In a new study to be published in the March issue of Social Science Quarterly, David Kalist and Daniel Lee, economists at Shippensburg University in Pennsylvania, find that adolescent boys with unpopular names are likelier than other boys to be referred to the juvenile-justice system for alleged offenses. The researchers conclude that the Ernests, Prestons and Tyrells of America are significantly more delinquent than the Michaels and Davids. Why? (See the top 10 crime stories of 2008.)

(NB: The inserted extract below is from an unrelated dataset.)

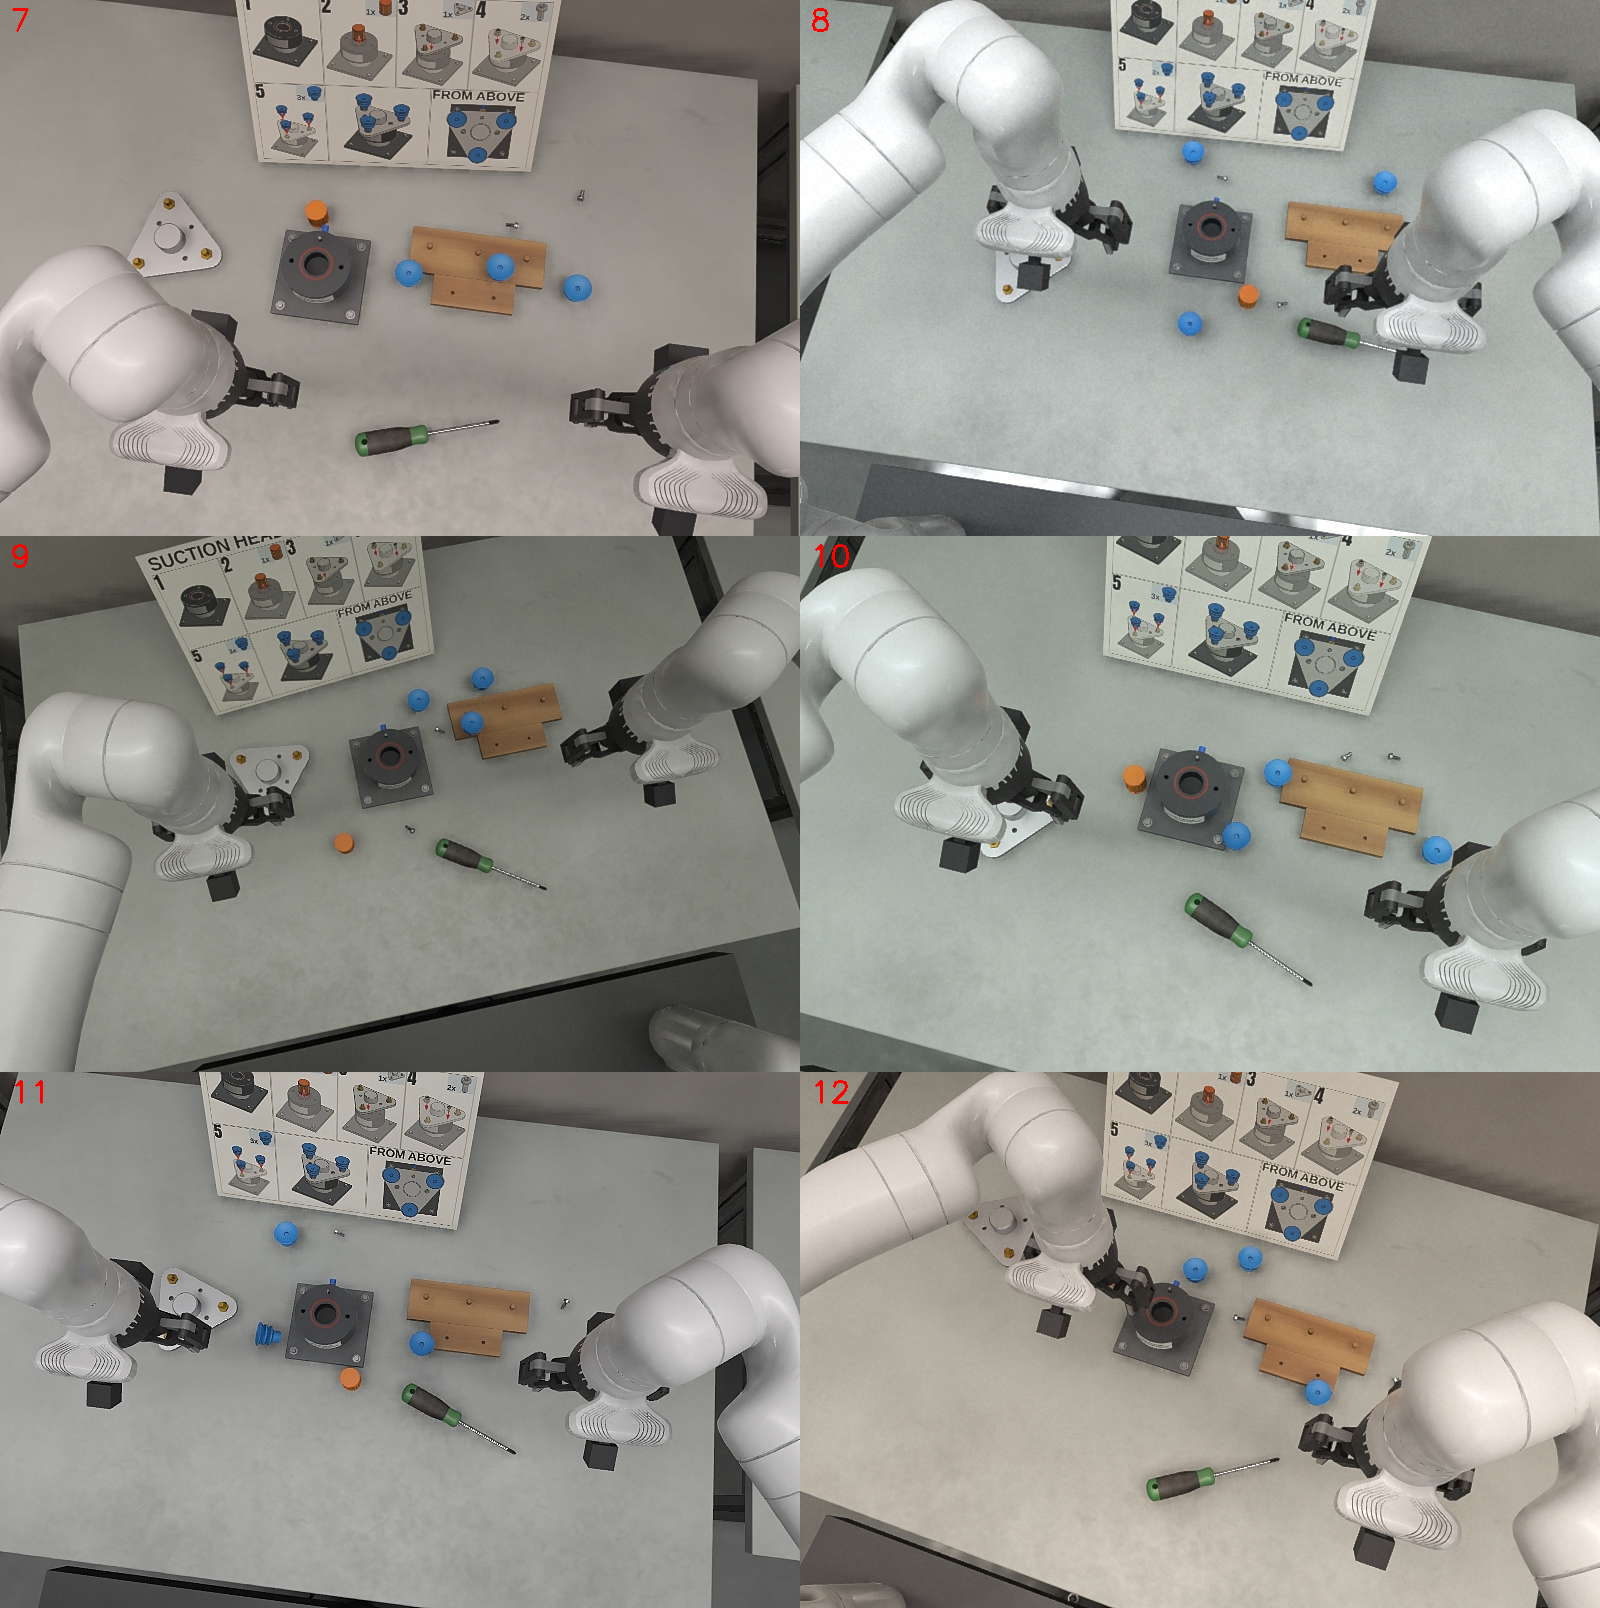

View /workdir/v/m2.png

The short answer is that our names play an important role in shaping the way we see ourselves — and, more important, how others see us. Abundant academic literature proves these points. A 1993 paper found that most people perceive those with unconventionally spelled names (Patric, Geoffrey) as less likely to be moral, warm and successful. A 2001 paper found that we have a tendency to judge boys’ trustworthiness and masculinity from their names. (As a guy whose middle name is Ashley, I can attest to the second part.) In a 2007 paper (here’s a PDF), University of Florida economist David Figlio found that boys with names commonly given to girls are likelier to be suspended from school. And an influential 1998 paper co-authored by psychologist Melvin (a challenging first name if there ever was one) Manis of the University of Michigan reported that “having an unusual name leads to unfavorable reactions in others, which then leads to unfavorable evaluations of the self.”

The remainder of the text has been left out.